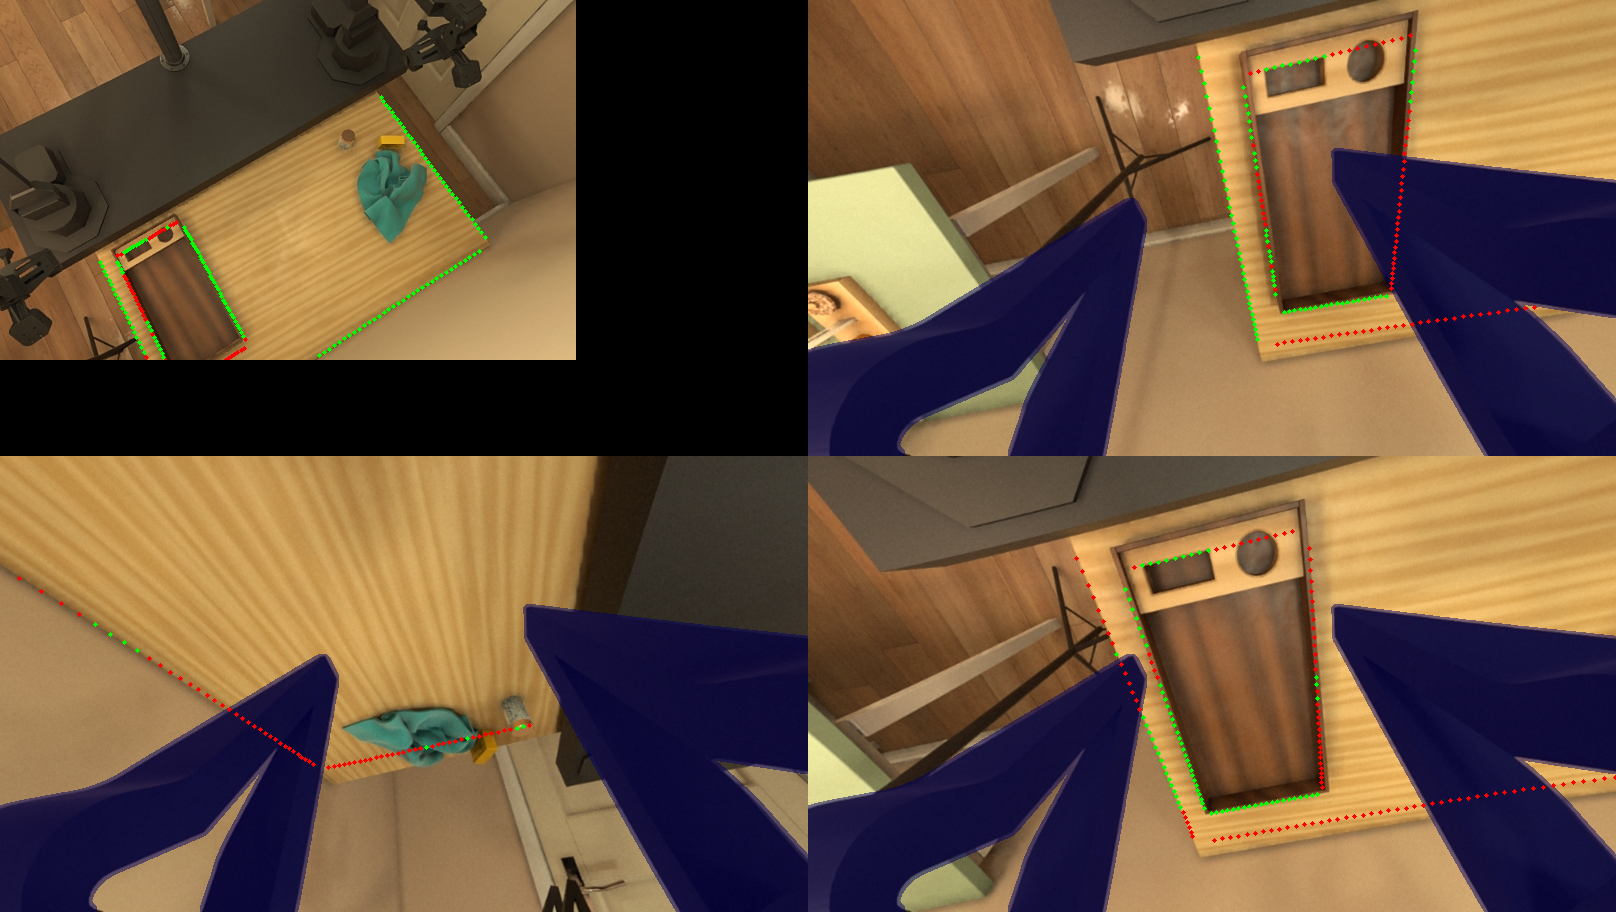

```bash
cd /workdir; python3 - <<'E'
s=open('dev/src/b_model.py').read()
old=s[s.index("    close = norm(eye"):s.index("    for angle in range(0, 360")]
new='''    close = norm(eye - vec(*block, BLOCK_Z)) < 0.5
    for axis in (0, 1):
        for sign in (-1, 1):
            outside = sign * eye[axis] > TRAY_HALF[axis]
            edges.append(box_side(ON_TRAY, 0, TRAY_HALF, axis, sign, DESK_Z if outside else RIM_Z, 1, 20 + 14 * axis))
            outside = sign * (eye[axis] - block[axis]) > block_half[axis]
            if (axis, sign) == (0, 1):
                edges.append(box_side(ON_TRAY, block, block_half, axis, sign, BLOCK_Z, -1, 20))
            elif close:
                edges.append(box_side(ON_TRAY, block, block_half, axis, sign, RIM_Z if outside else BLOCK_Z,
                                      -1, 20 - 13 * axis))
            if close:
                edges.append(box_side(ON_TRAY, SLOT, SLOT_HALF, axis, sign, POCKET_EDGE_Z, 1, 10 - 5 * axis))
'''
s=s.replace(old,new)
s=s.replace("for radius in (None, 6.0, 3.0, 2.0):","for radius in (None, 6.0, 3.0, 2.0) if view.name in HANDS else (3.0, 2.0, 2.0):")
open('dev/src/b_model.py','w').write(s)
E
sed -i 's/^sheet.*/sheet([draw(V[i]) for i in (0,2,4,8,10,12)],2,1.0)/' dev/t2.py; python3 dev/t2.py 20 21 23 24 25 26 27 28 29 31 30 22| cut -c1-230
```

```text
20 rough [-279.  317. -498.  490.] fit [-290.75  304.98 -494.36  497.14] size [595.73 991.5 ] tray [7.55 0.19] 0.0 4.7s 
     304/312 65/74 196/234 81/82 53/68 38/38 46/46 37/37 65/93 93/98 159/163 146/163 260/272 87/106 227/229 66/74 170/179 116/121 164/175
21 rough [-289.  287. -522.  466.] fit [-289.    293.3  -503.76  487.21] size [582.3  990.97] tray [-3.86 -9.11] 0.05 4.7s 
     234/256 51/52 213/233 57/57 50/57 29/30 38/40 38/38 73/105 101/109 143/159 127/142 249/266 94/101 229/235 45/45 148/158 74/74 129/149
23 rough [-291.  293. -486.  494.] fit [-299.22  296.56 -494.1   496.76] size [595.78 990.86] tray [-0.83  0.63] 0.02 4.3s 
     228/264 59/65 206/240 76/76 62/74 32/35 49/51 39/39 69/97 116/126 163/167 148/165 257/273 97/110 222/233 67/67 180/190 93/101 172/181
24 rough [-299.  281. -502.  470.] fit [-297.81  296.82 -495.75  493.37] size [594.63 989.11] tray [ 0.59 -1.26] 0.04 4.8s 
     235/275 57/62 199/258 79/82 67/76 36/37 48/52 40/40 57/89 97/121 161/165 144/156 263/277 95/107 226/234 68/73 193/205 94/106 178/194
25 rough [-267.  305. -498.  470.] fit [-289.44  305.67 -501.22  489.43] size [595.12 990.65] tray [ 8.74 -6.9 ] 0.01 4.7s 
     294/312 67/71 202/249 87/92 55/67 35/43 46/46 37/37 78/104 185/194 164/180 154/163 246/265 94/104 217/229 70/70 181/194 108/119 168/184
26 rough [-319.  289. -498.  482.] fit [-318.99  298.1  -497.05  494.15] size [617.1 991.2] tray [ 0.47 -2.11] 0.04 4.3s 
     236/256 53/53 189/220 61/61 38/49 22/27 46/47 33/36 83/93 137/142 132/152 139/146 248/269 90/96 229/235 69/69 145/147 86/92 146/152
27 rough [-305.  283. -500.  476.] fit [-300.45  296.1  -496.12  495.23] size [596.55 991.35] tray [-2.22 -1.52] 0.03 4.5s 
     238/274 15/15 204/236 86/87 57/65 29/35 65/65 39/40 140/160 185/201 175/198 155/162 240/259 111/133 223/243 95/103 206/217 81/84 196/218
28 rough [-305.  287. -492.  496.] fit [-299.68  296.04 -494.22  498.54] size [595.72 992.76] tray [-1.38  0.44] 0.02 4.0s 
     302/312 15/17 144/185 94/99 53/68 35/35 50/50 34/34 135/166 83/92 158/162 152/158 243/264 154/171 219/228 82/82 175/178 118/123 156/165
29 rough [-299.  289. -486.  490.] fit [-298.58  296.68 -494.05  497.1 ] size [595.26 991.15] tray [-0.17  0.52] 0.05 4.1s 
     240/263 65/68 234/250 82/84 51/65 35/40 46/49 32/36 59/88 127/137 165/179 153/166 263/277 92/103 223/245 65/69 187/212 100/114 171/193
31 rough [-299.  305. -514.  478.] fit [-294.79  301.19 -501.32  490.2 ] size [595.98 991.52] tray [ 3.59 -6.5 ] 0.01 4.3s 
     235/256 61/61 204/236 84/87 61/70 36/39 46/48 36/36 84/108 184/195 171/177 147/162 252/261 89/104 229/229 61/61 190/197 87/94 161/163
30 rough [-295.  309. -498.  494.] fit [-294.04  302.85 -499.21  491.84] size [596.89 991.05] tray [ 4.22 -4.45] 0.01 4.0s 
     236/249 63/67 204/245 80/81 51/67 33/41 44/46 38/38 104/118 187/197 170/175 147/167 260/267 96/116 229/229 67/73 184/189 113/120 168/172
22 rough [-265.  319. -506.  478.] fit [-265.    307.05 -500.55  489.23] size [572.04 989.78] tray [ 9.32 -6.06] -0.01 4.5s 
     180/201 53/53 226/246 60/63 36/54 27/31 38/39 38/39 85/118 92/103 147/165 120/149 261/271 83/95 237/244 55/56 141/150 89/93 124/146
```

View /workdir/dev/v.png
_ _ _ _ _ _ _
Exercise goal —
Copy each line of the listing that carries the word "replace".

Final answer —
s=s.replace(old,new)
s=s.replace("for radius in (None, 6.0, 3.0, 2.0):","for radius in (None, 6.0, 3.0, 2.0) if view.name in HANDS else (3.0, 2.0, 2.0):")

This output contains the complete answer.